The governor now says the new recreational marijuana proposal has been written correctly. “If it passes, it’s going to be implemented. That’s just the facts.”
South Dakota Governor Kristi Noem (R), who has opposed adult-use marijuana legalization for a while, now says she’d allow the implementation of the law.
During a recent meeting with around 20 constituents in Rapid City, Noem explained why she challenged the 2020 ballot measure, which advocates criticized for overturning the will of the people as 54% of voters backed it. The governor talked about what would happen if she gets reelected and initiates Measure 27 if it is approved next week in the elections. The bill would legalize recreational marijuana for adults over 21.
Noem had initially insisted on the court challenge, saying the measure was unconstitutional, reported Rapid City Journal.

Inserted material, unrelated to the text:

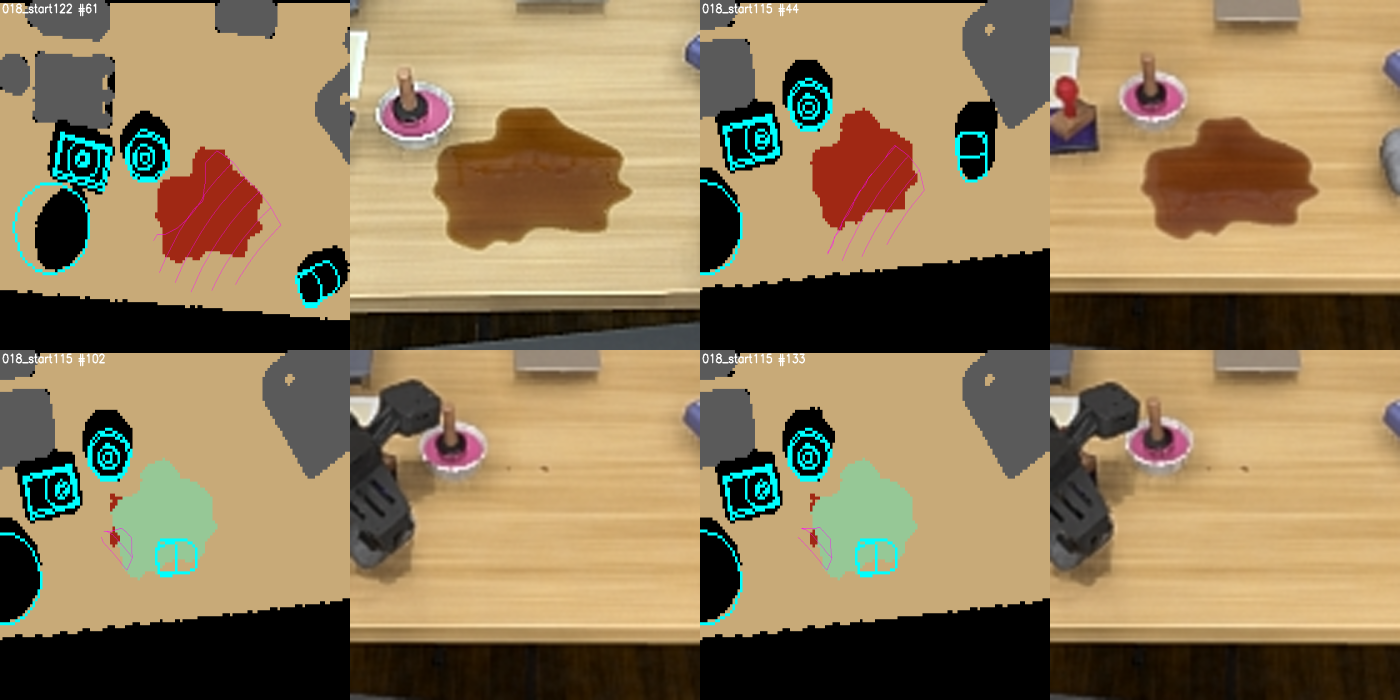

“I raised my right hand and said that I would uphold the state Constitution and the U.S. Constitution. The basis of every decision comes from that,” Noem said.
Circuit Judge Christina Klinger confirmed Noem’s criticism, ruling the initiative violates the requirement that constitutional amendments can deal with just one subject.
“Amendment A is a revision as it has far-reaching effects on the basic nature of South Dakota’s governmental system,” Klinger, who was appointed by Noem in 2019, wrote in her ruling.
According to Noem, if she’d allowed for the marijuana amendment to become law, it would create a precedent for not allowing the challenge of other amendments that may also be unconstitutional.
What About Initiated Measure 27?
The governor now says the new recreational marijuana proposal has been written correctly.
“If it passes, it’s going to be implemented. That’s just the facts,” Noem said.
It’s hard to imagine an adult-use cannabis program established under Noem, considering how much she has pushed against it. In addition to vetoing the legalization measure, the governor vetoed a marijuana expungement bill in March calling it a “bad precedent” for criminal justice.
“This bill is also retroactive, which is a bad precedent for criminal justice issues where fairness is paramount,” Noem said at the time. “Further, even with the legalization of medical cannabis, there must remain consequences for using illegal drugs at a time when the use and possession of marijuana, even for alleged medical purposes, was illegal.”
Will she actually allow cannabis reform this time, or will she find another way to overrule the will of the people? It remains to be seen, but first, it is up to the voters to repeat their consensus from last year, and to reelect Noem, right?